Und dahin ging es heut. Die Gewerke zogen aus mit Musik und Fahnenschwenken, und die Schulkinder folgten, Mädchen und Knaben, und begrüßten den Mai. Und dabei sangen sie:
»Habt ihr es nicht vernommen?
Der Lenz ist angekommen!
Es sagen's euch die Vögelein,
Es sagen's euch die Blümelein,
Der Lenz ist angekommen.
Ihr seht es an den Feldern,
Ihr seht es an den Wäldern;
Der Kuckuck ruft, der Finke schlägt,
Es jubelt, was sich froh bewegt,
Der Lenz ist angekommen!«
Und auch Trud und Gerdt, als der Nachmittag da war, hatten in gutem Mute die Stadt verlassen.

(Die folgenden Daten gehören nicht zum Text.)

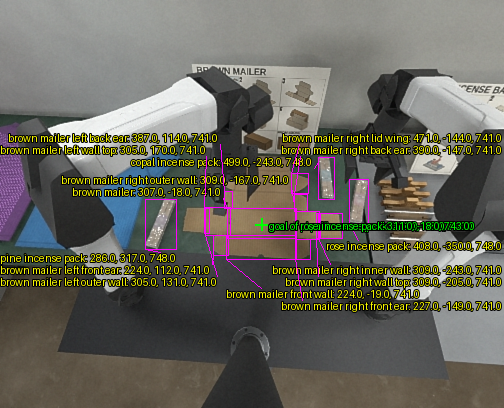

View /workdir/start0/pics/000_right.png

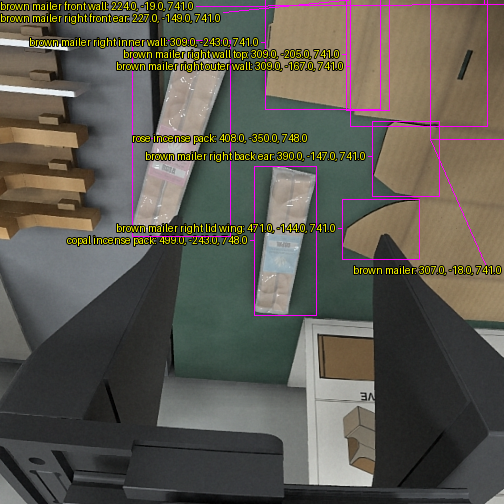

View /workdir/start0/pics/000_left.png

Grete mit Reginen folgte. Draußen aber trafen sie die Zernitzens, alt und jung, die sich's auf mitgebrachten und umgestülpten Körben bequem gemacht und nun gar noch die Freud und Genugtuung hatten, die jungen Mindes, mit denen sie lieber als mit den andern Bürgersleuten verkehrten, an ihrer Seite Platz nehmen zu sehen. Auch Valtin und Grete begrüßten sich, und in kurzem war alles Frohsinn und guter Laune, voran der alte Zernitz, der sich, nach Abtretung seines Platzes an Trud, auf den Rain hingelagert und sein sichtliches und immer wachsendes Gefallen daran hatte, der stattlichen, in vollem Staat erschienenen jungen Frau über ihre Schönheit allerlei Schönes zu sagen. Und diese, hart und herbe, wie sie war, war doch Frau genug, sich der Schmeichelrede zu freuen. Emrentz drohte mit Eifersucht und lachte dazwischen, Gerdt summte vor sich hin oder steckte Butterblumenstielchen ineinander, und inmitten von Scherz und Geplauder sah ein jeglicher auf die sonnige Wiese hinaus, wo sich bunte Gruppen um Buden und Carrousel drängten, Bürger nach der Taube schossen und Kinder ihren Ringelreihen tanzten. Ihr Singen klang von der großen Linde her herüber, an deren untersten Zweigen rote und gelbe Tücher hingen.
So mocht eine Stunde vergangen sein, als sie, von der Stadt her, gebückt auf seinem flandrischen Pferde, des alten Minde gewahr wurden.